Case in point: Ohio. In 2004, Ohio provided the critical margin to re-elect Bush, as evangelical voters flocked to the polls to support a ballot measure banning gay marriage. But in 2006, the political landscape shifted dramatically. In the governor's race, the Democrats nominated Ted Strickland, a former Methodist minister who spoke movingly about his religious beliefs, met with voters at churches, placed ads on Christian radio stations and reframed traditional Democratic issues -- improving health care, ending poverty, protecting the environment -- as "Christian values." In the end, Strickland won the race with nearly half of the white evangelical vote -- almost as much as his Republican opponent, Ken Blackwell, a conservative evangelical.
It was a stunning result. "We split the white evangelical vote and won outright among mainstream Protestants and Catholics," says Mara Vanderslice, a political consultant who helped the Democrats target Christian voters in Ohio and other key battleground states last year. As a result, Republicans lost ground among their traditional religious base. In 2004, the GOP won seventy-eight percent of the white evangelical vote nationwide. In 2006, the party's share dipped to seventy percent -- a significant swing in hotly contested races.

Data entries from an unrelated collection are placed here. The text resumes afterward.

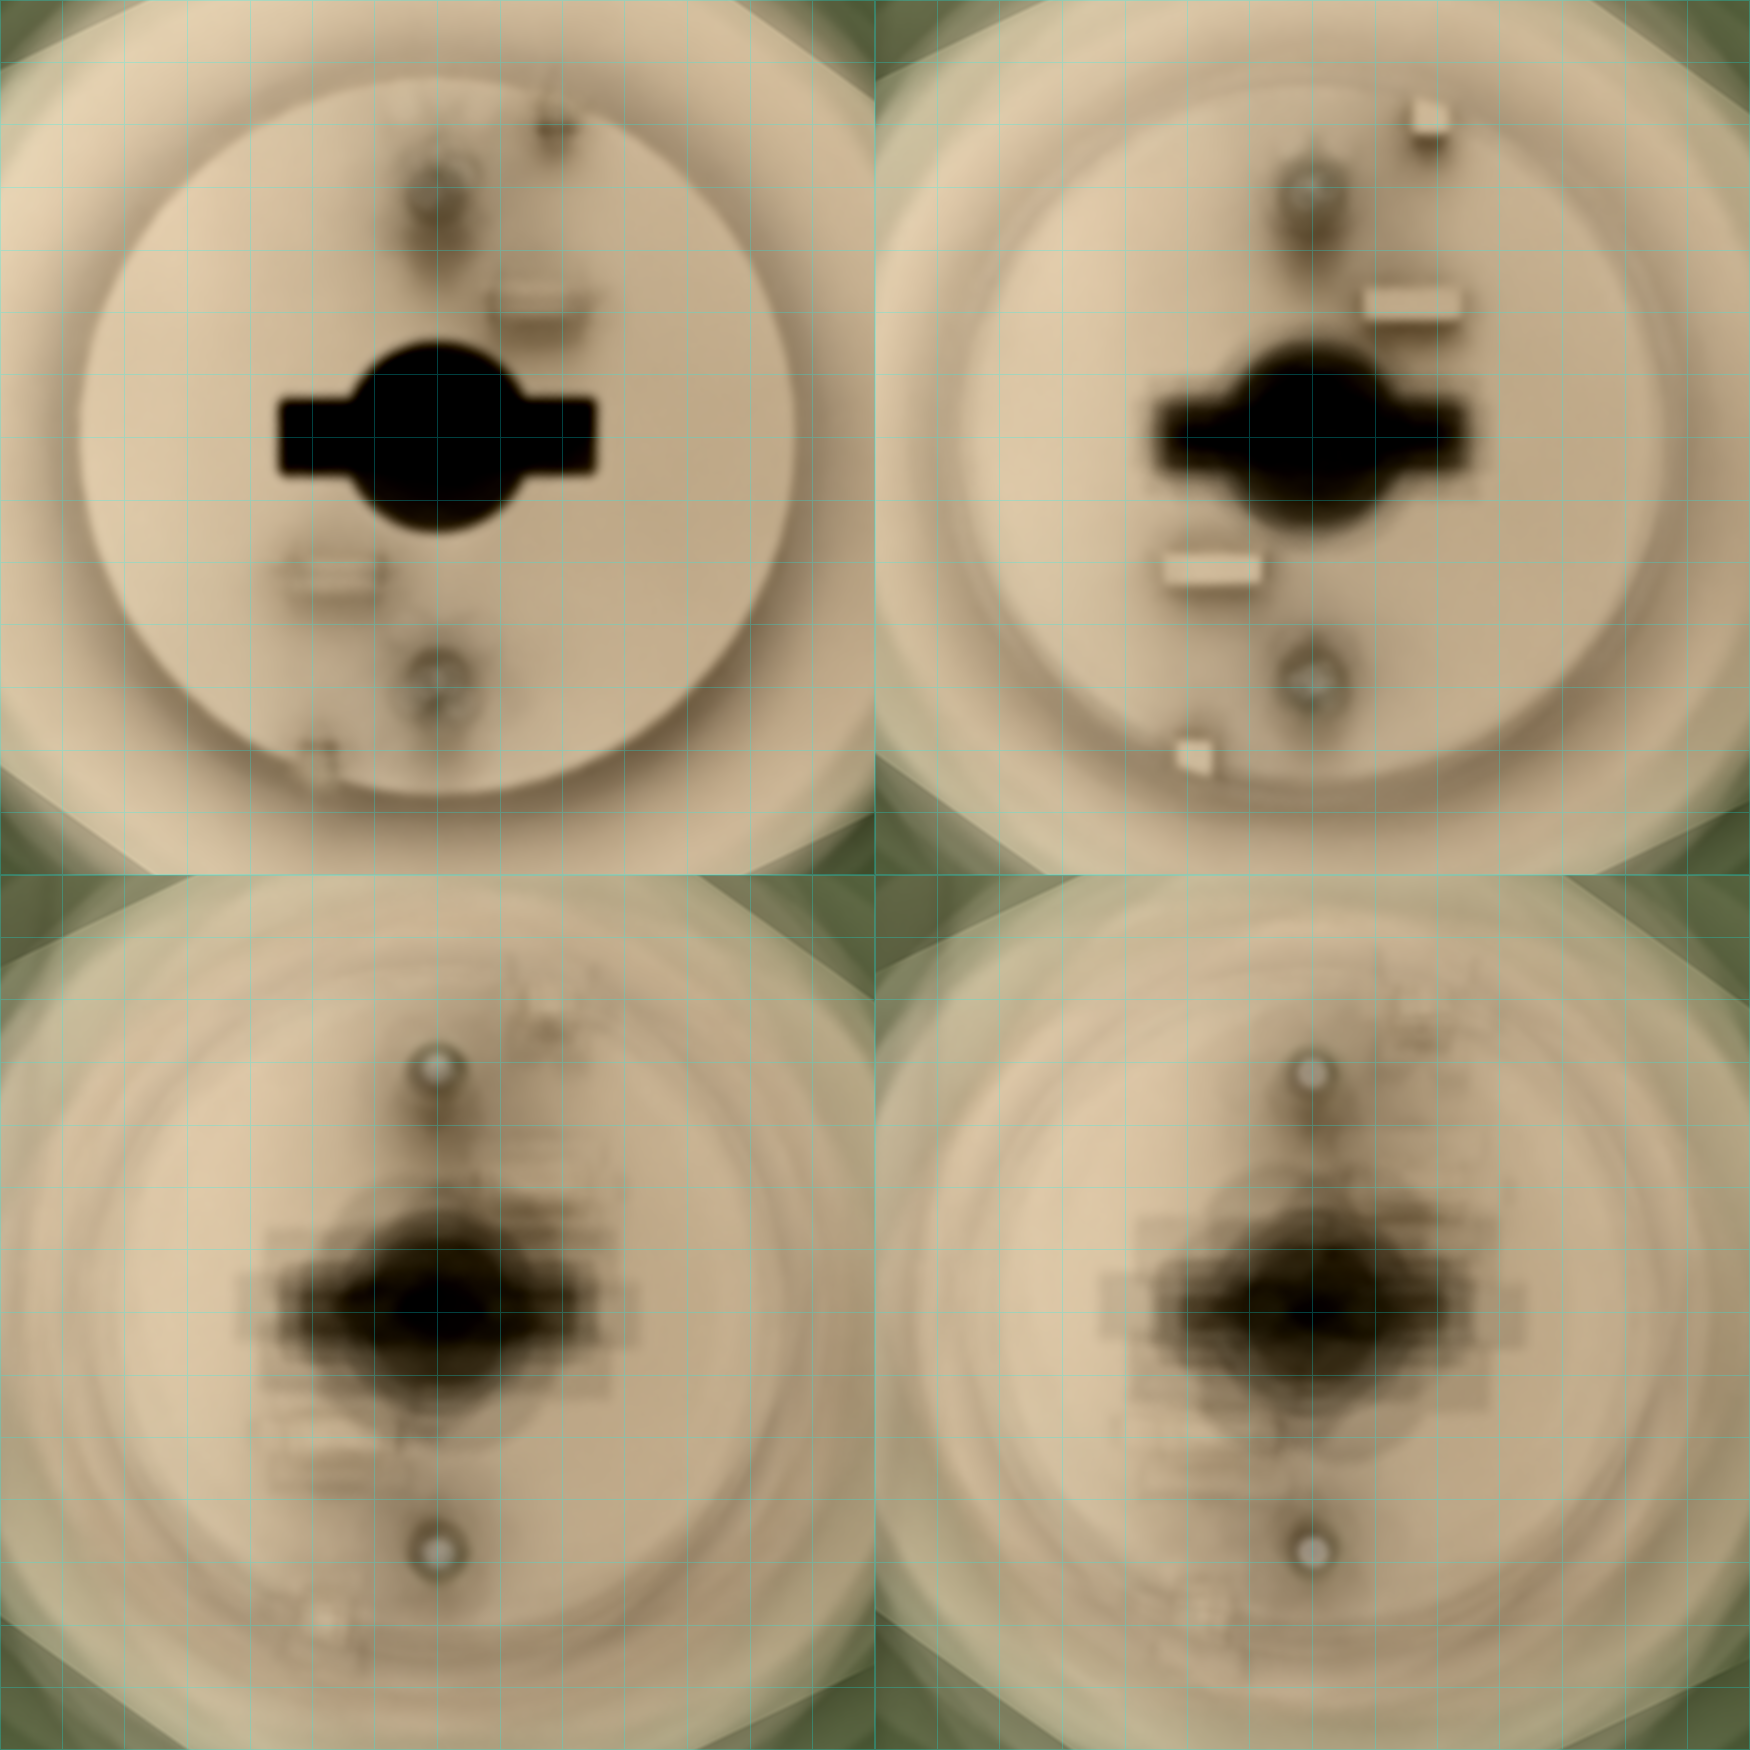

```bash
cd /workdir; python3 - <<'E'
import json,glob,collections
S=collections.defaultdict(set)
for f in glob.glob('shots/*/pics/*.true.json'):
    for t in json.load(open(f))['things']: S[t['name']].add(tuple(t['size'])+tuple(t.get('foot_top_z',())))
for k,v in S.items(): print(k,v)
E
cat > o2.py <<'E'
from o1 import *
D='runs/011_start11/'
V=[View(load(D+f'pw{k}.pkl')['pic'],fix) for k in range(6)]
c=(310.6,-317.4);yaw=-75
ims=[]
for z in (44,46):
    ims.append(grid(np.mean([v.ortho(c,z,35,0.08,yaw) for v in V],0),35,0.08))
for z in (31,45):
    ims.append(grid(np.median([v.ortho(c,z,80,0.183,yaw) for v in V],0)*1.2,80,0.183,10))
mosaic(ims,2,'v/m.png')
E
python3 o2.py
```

"It's not like you have to win 'em," says James Carville, the Democratic strategist who engineered Bill Clinton's rise to power. "You just have to do better. Even if you go up five points, it's a big deal." The swing certainly got the attention of the Christian right. "Man, a couple of points difference -- that's what the political consultants get paid the big bucks to deliver," says Yoest of the Family Research Council. "In a divided electorate, that's significant."
Despite GOP losses among evangelical voters, most observers agree that the religious right remains the bedrock of the Republican coalition. According to John Green, a senior fellow at the Pew Forum on Religion and Public Life, the GOP must win back evangelical voters in Iowa, Missouri, Illinois, Indiana and Ohio if it hopes to retake Congress. "It's hard to imagine the Republican Party making a comeback in the Midwest without evangelical voters," says Green.
That's a view evangelical leaders are quick to echo. "The Republicans can't win without their base," insists Andrea Lafferty, executive director of the Traditional Values Coalition, which includes 43,000 churches. "And Christian voters are their base."
Democrats are also careful not to underestimate the continuing strength of the religious right, saying it is far too soon to predict the end of social conservatism. The Christian right has been repeatedly proclaimed dead over the past twenty-five years, particularly after the election of Bill Clinton in 1992 -- only to rise stronger than ever.
"The reports of their demise have been greatly exaggerated," says Carville, noting that the religious right's media empire and network of churches provide the Republican Party with a permanent national infrastructure. "If anybody thinks that they're not going to exert influence in the Republican nominating process in 2008, they're nuts."